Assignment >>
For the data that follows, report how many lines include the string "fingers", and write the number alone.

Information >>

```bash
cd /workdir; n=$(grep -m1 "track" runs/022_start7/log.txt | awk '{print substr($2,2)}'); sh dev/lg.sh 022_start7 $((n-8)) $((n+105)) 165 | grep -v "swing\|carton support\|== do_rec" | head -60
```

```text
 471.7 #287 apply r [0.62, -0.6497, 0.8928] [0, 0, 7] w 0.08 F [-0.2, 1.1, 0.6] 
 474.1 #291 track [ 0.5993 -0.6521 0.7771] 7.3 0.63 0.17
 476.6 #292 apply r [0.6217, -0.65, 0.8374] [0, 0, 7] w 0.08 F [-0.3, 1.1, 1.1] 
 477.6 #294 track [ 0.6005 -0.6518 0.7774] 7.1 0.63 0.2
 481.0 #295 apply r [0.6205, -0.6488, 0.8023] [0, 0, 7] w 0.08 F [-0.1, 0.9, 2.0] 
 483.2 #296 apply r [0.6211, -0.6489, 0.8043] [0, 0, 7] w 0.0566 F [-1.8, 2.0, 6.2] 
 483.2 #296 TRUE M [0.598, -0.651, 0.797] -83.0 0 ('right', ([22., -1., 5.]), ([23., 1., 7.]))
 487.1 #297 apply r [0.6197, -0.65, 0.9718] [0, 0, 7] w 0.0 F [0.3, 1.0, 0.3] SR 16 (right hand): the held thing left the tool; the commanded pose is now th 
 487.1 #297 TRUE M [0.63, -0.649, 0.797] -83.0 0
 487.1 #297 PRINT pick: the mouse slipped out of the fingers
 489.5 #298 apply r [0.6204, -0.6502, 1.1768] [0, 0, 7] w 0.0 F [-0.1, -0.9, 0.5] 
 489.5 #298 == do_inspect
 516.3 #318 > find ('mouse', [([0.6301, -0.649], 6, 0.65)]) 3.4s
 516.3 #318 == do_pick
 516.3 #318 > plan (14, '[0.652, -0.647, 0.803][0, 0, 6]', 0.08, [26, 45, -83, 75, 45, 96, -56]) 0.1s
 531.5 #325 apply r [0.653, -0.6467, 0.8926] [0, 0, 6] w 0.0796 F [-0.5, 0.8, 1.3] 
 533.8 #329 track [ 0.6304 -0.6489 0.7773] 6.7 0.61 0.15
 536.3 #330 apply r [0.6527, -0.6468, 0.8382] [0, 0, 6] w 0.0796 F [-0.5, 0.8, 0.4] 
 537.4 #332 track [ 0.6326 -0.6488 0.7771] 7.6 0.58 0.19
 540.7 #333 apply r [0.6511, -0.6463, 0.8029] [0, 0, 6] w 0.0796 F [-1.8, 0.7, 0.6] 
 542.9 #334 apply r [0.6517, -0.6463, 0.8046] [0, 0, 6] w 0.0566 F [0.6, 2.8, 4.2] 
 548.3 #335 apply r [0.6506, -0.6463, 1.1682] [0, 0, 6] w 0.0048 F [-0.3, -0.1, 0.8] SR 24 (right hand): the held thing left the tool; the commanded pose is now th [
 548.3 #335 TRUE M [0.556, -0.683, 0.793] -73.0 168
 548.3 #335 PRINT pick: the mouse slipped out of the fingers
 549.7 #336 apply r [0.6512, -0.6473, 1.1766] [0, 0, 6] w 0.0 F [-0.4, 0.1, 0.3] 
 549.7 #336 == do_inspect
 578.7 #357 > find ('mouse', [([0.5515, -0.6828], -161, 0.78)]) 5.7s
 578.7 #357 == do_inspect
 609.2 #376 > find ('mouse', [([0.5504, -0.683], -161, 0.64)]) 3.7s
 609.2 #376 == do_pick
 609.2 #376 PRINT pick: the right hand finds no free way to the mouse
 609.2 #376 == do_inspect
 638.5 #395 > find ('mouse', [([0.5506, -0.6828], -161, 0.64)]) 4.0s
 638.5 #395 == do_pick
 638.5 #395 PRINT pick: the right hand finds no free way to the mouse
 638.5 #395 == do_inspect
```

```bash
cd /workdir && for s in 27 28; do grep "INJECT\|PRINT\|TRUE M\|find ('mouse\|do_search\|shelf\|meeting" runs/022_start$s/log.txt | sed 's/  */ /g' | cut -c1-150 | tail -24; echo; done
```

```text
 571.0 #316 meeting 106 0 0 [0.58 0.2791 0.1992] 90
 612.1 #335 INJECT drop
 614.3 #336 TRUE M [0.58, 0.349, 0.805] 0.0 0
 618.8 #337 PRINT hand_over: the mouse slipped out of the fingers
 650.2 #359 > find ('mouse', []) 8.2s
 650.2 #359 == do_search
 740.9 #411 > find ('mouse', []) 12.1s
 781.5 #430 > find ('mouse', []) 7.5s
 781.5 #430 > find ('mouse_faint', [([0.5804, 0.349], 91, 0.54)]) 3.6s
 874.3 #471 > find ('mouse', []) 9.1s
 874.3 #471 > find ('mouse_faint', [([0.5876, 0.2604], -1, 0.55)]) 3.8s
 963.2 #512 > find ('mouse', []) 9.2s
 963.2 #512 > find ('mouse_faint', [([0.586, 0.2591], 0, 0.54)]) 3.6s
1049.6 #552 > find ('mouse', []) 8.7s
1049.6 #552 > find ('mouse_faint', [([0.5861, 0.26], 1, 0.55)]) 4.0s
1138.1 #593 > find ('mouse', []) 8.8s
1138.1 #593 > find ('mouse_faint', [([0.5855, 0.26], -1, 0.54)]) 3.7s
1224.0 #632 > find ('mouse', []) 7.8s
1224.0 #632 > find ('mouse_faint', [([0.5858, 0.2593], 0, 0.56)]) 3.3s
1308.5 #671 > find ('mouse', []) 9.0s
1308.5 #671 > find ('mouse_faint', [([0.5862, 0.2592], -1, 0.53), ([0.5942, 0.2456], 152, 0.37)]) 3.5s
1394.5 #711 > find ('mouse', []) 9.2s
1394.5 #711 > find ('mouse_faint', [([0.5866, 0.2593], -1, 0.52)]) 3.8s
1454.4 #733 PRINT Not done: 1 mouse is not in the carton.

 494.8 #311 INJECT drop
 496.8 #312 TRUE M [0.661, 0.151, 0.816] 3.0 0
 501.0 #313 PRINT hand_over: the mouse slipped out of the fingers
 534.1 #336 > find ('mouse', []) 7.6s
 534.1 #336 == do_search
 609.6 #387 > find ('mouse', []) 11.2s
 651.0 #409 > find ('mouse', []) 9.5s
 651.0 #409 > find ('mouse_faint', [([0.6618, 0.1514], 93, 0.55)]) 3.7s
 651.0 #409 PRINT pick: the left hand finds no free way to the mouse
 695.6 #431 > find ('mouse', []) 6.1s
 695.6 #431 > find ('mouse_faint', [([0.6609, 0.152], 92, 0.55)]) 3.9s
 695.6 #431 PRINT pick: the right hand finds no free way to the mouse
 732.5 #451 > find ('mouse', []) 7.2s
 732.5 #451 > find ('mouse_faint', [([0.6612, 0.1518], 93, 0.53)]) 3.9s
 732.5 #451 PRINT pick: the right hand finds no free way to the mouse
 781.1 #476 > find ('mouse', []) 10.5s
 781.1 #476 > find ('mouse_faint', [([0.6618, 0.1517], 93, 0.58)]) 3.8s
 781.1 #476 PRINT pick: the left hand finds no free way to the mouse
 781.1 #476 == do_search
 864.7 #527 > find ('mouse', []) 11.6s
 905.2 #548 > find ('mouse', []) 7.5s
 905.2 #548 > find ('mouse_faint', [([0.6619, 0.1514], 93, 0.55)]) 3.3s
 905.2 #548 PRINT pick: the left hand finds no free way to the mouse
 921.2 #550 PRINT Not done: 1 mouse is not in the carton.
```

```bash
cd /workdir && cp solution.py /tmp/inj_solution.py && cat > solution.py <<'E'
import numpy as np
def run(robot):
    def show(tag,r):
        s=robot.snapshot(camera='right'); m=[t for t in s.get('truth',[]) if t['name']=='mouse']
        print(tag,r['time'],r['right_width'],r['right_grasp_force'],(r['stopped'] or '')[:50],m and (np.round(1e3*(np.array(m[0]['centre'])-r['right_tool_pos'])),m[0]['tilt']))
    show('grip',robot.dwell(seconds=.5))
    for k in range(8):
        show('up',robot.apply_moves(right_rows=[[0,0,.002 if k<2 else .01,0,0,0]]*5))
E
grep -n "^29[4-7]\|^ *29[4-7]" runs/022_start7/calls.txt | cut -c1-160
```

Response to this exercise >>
4